The director, producer and actor has an impressive resume of stellar work in both the theater and movies. Clearly Kenny Leon now finds himself at the top of his game.

“Money dictates what’s happening,” says Leon. “The only thing the networks understand are ratings and numbers.  ‘Sound of Music’ did $20 million and ‘Peter Pan’ did $9 million.  So I want to be up there at or above the ‘Sound of Music’ numbers. So the more we tune in December 3rd, the more opportunities we have to tell our stories.  I am only successful if the numbers are huge.”

His Broadway credits include the 2014 revival of: “A Raisin in the Sun” starring Denzel Washington  (Tony Award Winner for Best Direction of a Play and Best Revival); “The Mountaintop,” starring Samuel L. Jackson and Angela Bassett; “Stick Fly.” produced by Alicia Keys; August Wilson’s “Fences” (which garnered 10 Tony nominations and won three Tony Awards including Best Revival); the 2004 revival of, “A Raisin in the Sun,” with Sean P. Diddy Combs; “Gem of the Ocean;” “Radio Golf;” and the 2014 premiere of, “Holler if You Hear Me,” a new musical created using the music of Tupac Shakur.

Leon’s recent film work includes “In My Dreams,” for Hallmark Hall of Fame; “The Watsons go to Birmingham,” for Walden Media and Hallmark; and the Sony and Lifetime TV adaptation of “Steel Magnolias.”

“Musicals, drama’s, stage, television I always see it as storytelling so I just have to understand what the medium is and what tools I have at my disposal,” says the likeable Leon, whose affinity for wearing Adidas sneakers everyday and at every occasion is widely known.

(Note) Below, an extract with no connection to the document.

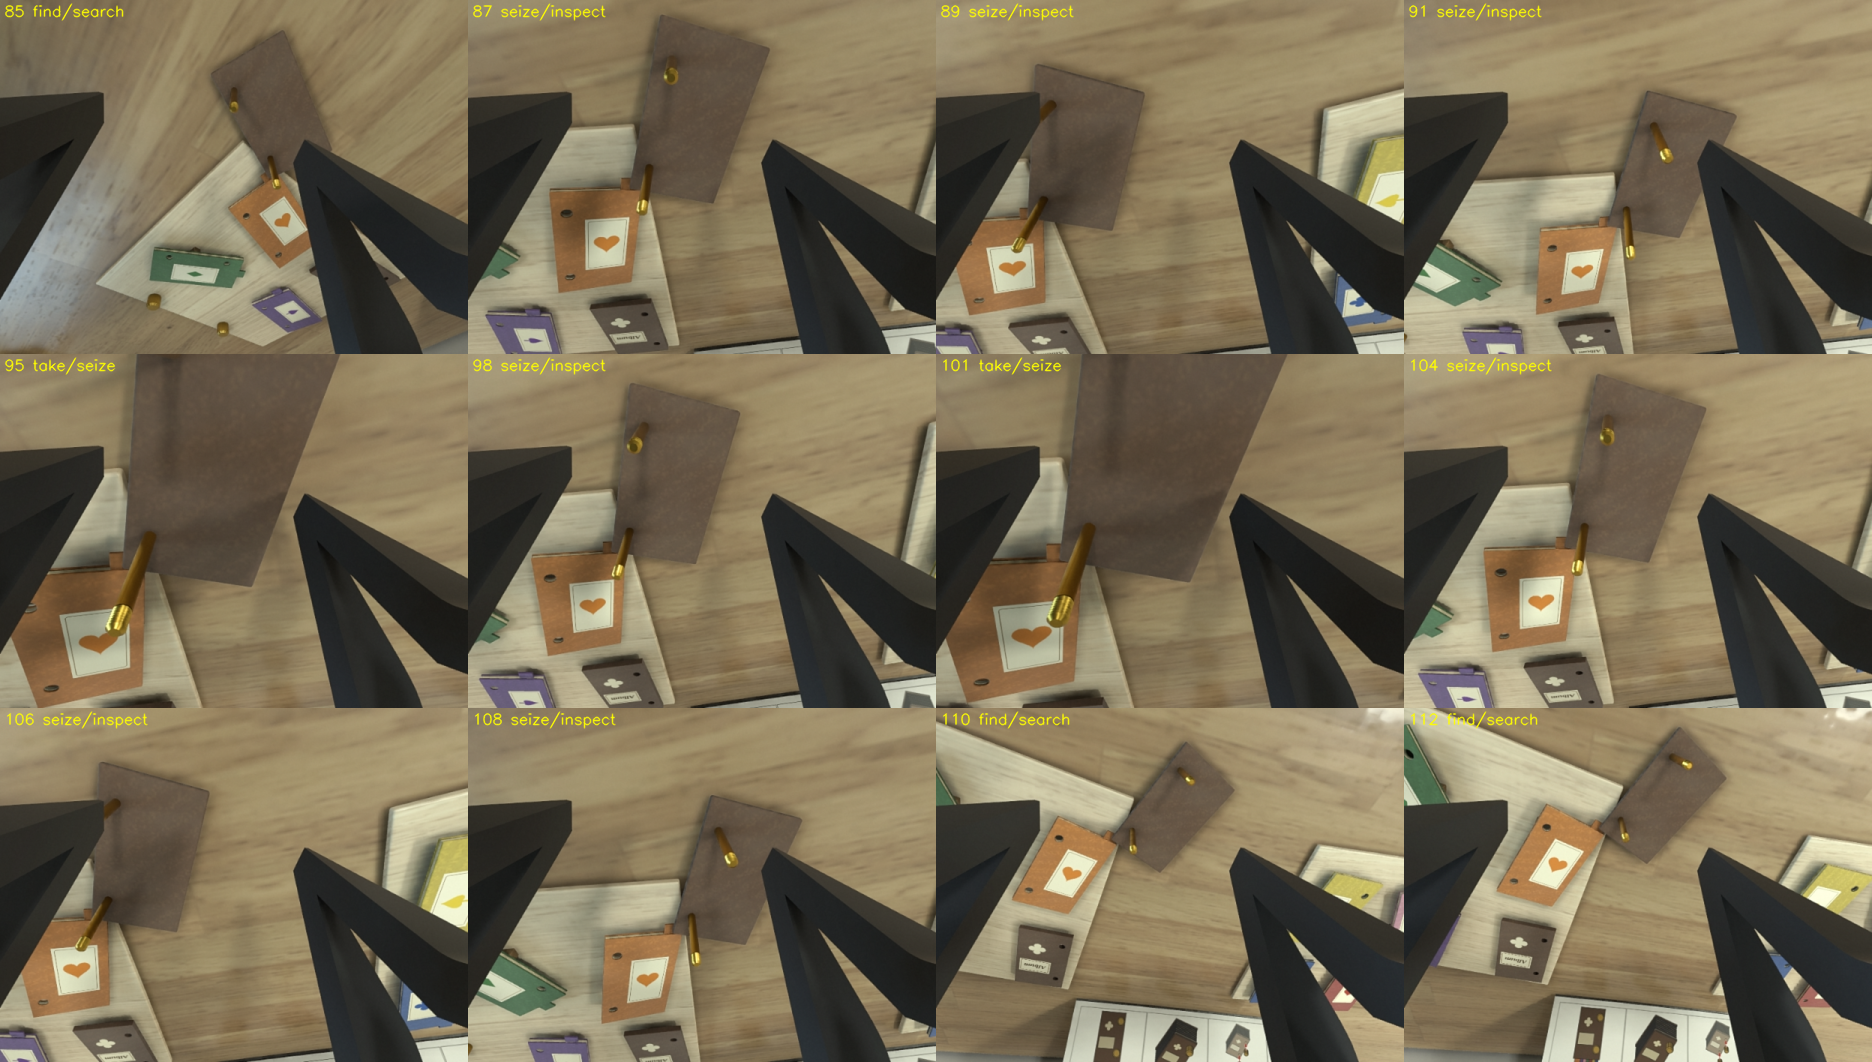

Leon accepted his prized Tony Award wearing gold Adidas footwear while elegantly wearing his tuxedo. “Yes, Kenny is sponsored by Adidas,” says his True Colors Theatre publicist Jenn Dwyer

Kenny Leo, on set of Raisin Pictures
Kenny Leon (right) talks with P. Diddy Combs on the set of, “Raisin in the Sun,” in 2011. Credit: True Colors Theatre
Kenny Leon (right) talks with P. Diddy Combs on the set of, “Raisin in the Sun,” in 2011. Credit: True Colors Theatre

“I am a storyteller. That’s what I do,” he adds. “I see it all as storytelling. No matter what it is –an opera, television or a Broadway play – I want the audience to say this is a great story.”

But Camille Love sees and says it differently: “He is not merely a storyteller, he is a truth teller. You can tell a story but you can get it wrong. A Kenny Leon production is the truth!”

“There is no better director working in the American theater today, opines Pearl Cleage, the Mellon Playwright in Residence at the Alliance Theatre. “Kenny is always trying to make the world a better place by truthfully telling the stories of our lives. He’s the real thing…a true artist. ”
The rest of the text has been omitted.